Showing posts with label Dr. Martin Luther King Jr.. Show all posts
Showing posts with label Dr. Martin Luther King Jr.. Show all posts

Friday, February 10, 2012

Making History Matter

How does Shane W. Evans make history matter to a picture book audience?

He does it by portraying a child just like them, born into a different time. And he shows children that the things that mattered then also matter now. Freedom. Family. Safety. Work that allows your parents to pay for your food and shelter. They mattered then; they matter now.

We March
takes children back to a hot August morning in 1963 as a family rises and prepares for their day. It is a day that will change history. On August 28, 1963, 250,000 people gathered for the March on Washington for Jobs and Freedom. 250,000 people. Before Facebook, Twitter or text messages, as Shane Evans pointed out in an interview. People met at their churches and boarded buses and stood together and marched together for “jobs and freedom.” And Dr. Martin Luther King Jr. delivered his famous speech, “I Have a Dream.”

A few weeks ago, Shane Evans won the 2012 Coretta Scott King Illustrator Award for his book Underground: Finding the Light to Freedom. The almost wordless story follows primarily one family on their journey through the Underground Railroad. If you look at the cover of his book Underground, it echoes the cover of We March in curious ways. The suns ray's make the covers look almost as if they are inversions of one another. I got a chance to ask Shane Evans about this in an interview, and he said he wanted to connect the two books visually. “I recognize that these two journeys, though hundreds of years apart, are still a continuum,” he said. “That pursuit of freedom goes on and on.”
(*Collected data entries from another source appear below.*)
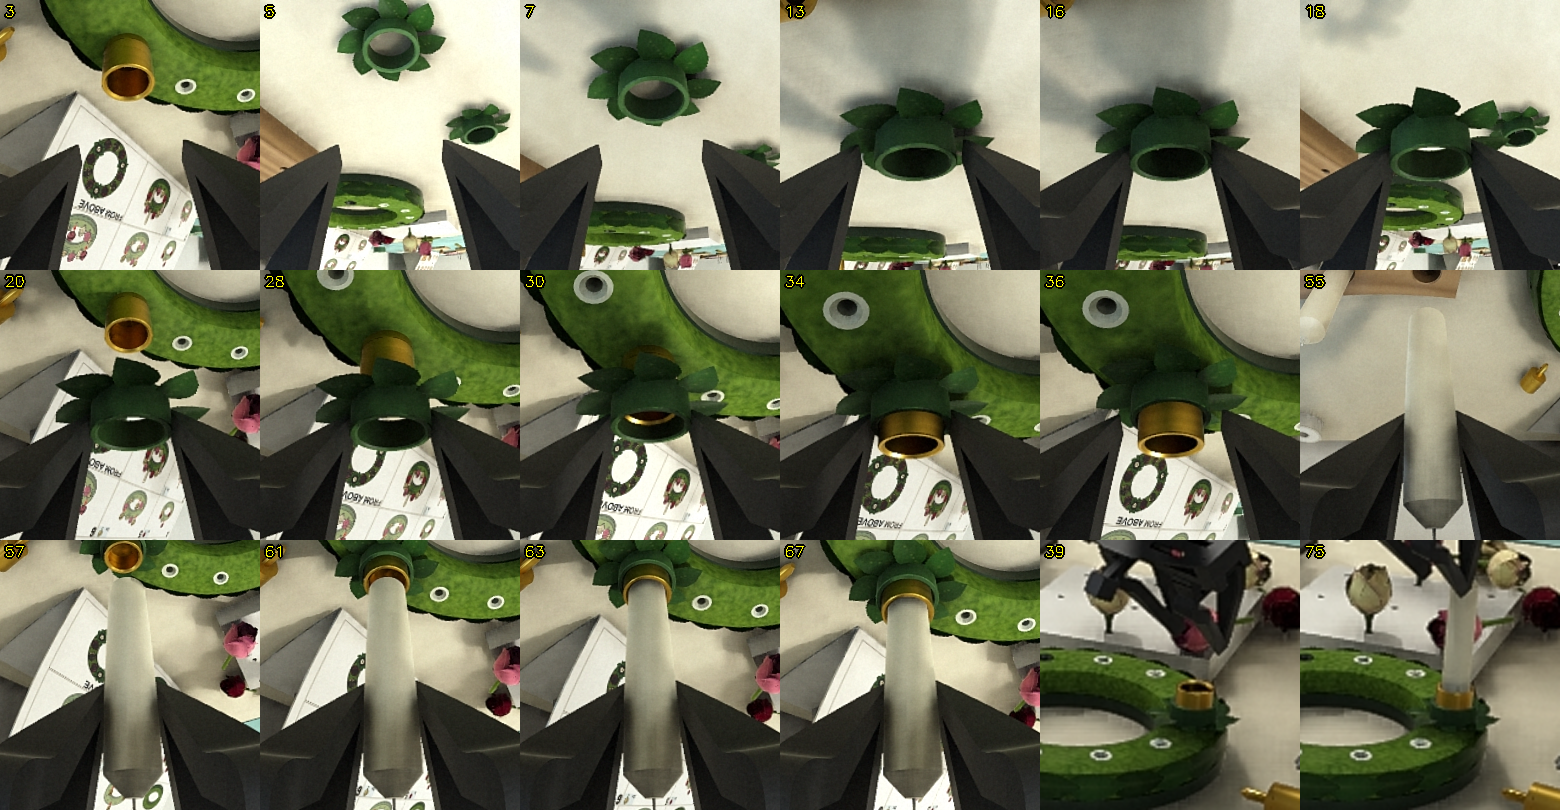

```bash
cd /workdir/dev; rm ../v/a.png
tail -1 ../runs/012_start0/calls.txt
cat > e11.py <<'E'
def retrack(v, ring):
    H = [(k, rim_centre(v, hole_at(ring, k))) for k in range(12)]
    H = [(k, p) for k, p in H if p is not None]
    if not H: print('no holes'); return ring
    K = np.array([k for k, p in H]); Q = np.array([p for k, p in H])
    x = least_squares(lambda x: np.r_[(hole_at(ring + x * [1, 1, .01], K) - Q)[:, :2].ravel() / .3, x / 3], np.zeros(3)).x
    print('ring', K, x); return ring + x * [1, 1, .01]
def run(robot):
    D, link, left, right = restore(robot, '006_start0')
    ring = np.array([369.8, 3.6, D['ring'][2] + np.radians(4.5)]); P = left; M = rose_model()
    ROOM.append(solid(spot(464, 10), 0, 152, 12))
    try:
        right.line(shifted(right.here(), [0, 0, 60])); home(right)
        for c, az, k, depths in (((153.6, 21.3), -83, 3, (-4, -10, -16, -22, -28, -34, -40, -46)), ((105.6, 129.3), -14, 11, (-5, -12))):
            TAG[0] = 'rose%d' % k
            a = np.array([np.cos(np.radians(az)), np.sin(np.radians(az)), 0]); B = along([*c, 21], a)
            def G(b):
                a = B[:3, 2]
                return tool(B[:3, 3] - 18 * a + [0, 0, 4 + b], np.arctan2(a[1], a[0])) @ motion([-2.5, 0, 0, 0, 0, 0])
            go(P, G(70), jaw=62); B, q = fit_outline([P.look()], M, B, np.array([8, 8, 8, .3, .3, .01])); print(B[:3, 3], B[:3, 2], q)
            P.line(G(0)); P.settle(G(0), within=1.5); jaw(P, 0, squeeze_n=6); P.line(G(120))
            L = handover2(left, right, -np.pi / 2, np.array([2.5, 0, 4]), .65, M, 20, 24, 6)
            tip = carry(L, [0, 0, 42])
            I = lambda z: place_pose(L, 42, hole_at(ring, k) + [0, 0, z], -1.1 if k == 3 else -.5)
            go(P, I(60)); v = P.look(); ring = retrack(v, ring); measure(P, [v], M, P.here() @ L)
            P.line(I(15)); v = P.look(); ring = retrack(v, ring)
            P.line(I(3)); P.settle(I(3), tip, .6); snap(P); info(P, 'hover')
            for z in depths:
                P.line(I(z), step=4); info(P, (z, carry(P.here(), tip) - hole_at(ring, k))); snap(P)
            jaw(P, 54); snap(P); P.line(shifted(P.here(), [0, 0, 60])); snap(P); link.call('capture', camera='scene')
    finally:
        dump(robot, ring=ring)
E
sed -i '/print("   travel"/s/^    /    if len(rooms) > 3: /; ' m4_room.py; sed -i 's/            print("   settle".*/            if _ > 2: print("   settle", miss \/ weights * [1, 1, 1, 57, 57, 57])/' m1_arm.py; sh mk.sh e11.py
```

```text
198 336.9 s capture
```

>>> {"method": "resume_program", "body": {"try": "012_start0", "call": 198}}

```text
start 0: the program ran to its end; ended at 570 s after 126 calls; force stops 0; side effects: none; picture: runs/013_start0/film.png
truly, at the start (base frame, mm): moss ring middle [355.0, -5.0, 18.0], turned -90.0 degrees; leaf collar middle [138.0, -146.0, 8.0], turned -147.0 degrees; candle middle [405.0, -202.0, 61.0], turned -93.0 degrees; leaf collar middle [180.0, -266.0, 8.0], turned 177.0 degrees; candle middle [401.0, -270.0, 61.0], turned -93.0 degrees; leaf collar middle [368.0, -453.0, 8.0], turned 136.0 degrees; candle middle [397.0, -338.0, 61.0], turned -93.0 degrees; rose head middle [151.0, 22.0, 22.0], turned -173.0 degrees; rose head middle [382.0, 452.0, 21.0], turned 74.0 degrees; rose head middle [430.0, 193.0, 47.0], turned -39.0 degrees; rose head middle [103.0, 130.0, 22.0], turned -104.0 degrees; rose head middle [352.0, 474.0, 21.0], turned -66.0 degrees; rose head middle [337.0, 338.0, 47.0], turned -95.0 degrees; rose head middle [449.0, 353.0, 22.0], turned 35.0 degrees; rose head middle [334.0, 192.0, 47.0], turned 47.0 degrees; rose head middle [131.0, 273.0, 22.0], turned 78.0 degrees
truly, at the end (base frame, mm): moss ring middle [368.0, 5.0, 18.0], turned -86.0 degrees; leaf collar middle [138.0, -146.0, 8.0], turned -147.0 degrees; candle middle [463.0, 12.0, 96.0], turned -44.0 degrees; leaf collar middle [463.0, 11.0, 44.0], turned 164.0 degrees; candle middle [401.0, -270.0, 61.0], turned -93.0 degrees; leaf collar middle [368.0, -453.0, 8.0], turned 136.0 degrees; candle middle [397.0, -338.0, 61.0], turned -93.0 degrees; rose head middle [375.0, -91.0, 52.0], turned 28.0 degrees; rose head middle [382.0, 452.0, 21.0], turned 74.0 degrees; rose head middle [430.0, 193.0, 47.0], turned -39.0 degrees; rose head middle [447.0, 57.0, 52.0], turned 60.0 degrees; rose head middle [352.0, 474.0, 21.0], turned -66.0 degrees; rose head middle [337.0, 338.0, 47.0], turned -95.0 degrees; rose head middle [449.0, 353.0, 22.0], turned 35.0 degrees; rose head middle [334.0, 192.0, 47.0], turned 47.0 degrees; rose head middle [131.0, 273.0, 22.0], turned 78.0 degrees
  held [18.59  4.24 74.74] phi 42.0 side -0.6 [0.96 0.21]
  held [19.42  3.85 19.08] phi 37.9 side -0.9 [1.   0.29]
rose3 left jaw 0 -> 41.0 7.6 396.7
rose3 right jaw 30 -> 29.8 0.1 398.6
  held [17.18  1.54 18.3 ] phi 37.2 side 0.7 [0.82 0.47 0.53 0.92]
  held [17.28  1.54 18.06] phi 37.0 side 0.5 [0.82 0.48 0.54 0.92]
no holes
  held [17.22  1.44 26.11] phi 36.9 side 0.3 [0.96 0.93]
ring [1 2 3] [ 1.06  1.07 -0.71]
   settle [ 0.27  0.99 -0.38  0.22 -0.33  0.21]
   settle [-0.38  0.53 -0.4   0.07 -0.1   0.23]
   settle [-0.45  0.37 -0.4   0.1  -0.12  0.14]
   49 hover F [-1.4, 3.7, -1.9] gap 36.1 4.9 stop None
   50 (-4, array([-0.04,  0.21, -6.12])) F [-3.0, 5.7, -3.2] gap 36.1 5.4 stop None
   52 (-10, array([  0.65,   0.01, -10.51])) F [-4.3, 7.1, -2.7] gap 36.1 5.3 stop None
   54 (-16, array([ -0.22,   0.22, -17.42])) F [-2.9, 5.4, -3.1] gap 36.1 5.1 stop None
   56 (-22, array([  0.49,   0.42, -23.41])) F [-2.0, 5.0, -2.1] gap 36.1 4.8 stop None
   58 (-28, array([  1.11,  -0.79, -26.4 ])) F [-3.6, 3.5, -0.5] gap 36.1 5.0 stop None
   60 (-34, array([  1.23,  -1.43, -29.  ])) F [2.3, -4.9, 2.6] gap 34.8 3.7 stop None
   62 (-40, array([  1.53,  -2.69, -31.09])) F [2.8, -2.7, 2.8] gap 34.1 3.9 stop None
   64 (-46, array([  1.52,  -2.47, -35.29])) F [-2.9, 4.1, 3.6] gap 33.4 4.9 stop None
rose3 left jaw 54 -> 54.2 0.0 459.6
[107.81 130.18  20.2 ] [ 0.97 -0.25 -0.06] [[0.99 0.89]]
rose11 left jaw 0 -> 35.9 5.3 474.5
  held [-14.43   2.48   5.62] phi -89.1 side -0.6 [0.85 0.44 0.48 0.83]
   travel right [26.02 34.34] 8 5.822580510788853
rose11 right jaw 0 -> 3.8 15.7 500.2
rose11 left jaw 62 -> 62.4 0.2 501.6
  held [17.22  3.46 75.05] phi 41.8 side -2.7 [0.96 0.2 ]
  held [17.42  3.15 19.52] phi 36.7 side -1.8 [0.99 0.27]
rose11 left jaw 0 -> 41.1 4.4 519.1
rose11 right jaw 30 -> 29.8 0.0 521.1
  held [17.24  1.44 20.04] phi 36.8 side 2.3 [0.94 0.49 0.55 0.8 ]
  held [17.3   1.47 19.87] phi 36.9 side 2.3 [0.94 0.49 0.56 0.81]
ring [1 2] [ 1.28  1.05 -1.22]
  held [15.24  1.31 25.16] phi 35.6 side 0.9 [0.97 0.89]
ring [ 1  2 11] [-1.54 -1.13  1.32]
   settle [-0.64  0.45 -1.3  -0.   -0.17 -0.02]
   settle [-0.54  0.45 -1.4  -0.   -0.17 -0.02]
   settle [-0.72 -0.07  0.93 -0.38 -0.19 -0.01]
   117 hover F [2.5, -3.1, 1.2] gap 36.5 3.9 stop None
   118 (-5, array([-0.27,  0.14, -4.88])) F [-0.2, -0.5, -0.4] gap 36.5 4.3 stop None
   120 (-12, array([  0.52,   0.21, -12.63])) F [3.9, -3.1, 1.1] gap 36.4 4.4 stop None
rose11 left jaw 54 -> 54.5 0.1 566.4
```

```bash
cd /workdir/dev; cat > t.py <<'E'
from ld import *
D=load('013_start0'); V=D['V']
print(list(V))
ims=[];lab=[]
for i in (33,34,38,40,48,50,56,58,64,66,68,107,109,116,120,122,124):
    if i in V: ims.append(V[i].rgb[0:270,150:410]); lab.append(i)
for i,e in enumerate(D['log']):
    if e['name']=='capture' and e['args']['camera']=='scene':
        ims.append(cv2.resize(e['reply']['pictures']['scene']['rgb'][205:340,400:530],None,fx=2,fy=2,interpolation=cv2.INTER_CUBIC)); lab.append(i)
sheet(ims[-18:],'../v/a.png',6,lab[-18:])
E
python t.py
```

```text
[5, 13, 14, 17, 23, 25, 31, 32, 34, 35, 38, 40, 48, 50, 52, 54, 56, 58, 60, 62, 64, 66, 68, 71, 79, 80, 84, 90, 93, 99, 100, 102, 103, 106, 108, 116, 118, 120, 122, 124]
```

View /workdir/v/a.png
The reasons for that August 28, 1963, March on Washington for Jobs and Freedom are still with us. Today in our own country the “99%” (or “Occupy”) protests echo these themes and, on a global scale, so do the protests that began during the Arab Spring of 2011. Martin Luther King’s model of peaceful protests have resonated around the world as the gold standard for the way to effect change.

Friday, January 8, 2010

What Makes a Hero?

Is it who someone is? Or what they do? The story of Claudette Colvin: Twice Toward Justice by Phillip Hoose, suggests that a hero is a combination of both.

Even at the age of 15, Claudette Colvin’s conviction that what was happening around her was inhumane led her to do something about it. She believed, as an African American teenager, that it was her constitutional right to remain seated on a segregated bus in 1955 Alabama (nine months before Rosa Parks took the same action), even if a white passenger was demanding her seat. Her act of courage began a chain of events that set off the Montgomery bus boycott.
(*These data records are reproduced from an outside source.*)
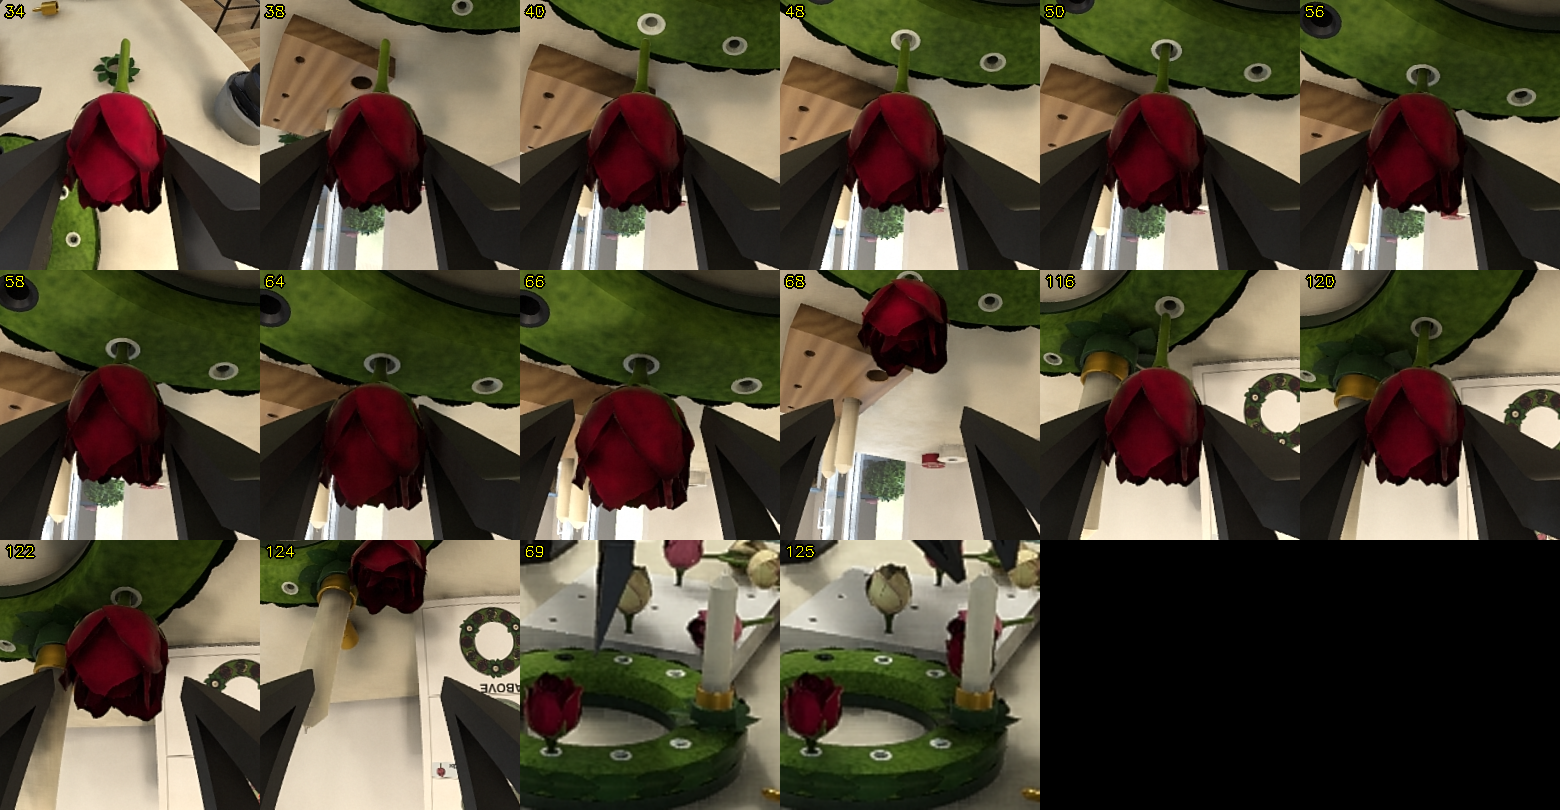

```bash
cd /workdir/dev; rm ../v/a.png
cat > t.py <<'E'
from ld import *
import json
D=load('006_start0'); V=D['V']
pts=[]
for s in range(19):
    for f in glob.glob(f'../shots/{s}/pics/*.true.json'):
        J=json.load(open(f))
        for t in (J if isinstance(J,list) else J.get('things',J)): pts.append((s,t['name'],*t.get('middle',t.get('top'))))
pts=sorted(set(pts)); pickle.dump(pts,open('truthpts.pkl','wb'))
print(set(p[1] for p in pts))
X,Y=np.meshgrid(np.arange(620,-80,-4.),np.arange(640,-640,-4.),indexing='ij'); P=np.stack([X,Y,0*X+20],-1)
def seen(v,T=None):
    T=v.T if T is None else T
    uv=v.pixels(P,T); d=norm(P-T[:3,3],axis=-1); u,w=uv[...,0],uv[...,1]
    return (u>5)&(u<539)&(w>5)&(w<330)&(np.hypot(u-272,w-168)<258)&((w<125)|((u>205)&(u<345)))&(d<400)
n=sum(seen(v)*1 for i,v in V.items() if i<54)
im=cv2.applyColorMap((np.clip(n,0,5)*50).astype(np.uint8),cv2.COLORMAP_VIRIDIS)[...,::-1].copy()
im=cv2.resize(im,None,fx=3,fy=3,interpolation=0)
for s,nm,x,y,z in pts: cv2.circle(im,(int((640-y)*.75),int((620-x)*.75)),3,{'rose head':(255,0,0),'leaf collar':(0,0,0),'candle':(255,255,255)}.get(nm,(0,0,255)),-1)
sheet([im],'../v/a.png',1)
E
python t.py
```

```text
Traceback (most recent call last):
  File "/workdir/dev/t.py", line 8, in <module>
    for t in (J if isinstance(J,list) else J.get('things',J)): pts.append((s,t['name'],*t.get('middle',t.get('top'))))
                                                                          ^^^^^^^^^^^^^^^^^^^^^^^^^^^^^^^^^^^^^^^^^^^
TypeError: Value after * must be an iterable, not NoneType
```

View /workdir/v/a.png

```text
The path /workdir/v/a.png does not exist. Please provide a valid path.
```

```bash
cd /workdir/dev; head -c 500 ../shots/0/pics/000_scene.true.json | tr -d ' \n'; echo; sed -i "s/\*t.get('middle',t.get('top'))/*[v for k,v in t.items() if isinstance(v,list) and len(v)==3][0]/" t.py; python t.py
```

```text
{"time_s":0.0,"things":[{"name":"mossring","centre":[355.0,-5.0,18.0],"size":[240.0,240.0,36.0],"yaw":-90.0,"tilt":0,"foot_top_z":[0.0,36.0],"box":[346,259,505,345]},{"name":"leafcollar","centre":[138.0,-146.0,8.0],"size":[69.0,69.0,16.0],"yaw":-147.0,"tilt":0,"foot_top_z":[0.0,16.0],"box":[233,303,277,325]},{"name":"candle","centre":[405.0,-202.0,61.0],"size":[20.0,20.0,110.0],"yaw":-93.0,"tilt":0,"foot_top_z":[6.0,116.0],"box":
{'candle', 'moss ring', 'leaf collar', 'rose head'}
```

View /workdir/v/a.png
Hoose begins the book with this quote from Dr. Martin Luther King, Jr.: “Injustice anywhere is a threat to justice everywhere.” Claudette Colvin had seen adults complain about the injustices of segregation at home, but say and do nothing about them in public. She had watched her schoolmate condemned to death for a crime he did not commit. She called it, “the turning point of my life.” She could not stand by and watch unjust laws terrorize her friends and community. Her brave act of defiance against the segregation laws of the deep South came with a cost. She was not fully supported at the time of her bravery, and she lived “in voluntary exile” much of her life, according to Phillip Hoose when I had a chance to interview him. But she had to live with her conscience.

Struggling with one’s conscience is often challenging, but it can be especially difficult for teens. As a teenager, you do not yet have the rights an adult has; the opinion of one’s peers seems crucially important. And often it seems as if nothing you could do would make a difference anyway. But Claudette Colvin’s example suggests that there’s a great deal we can do as individuals, no matter whether we are adults or teenagers.

This book sets the record straight. It completes the history of the Montgomery, Alabama, bus boycott. It lets young people know that the history books do not always tell the full story. But more importantly, it makes clear that history is made up of individuals and singular events, that sweeping social changes begin with one person taking a stand. And, as Claudette Colvin’s story proves, young people are often at the heart of these sweeping social changes. If she can do what’s right in the face of seemingly insurmountable obstacles, her story seems to say, we can, too.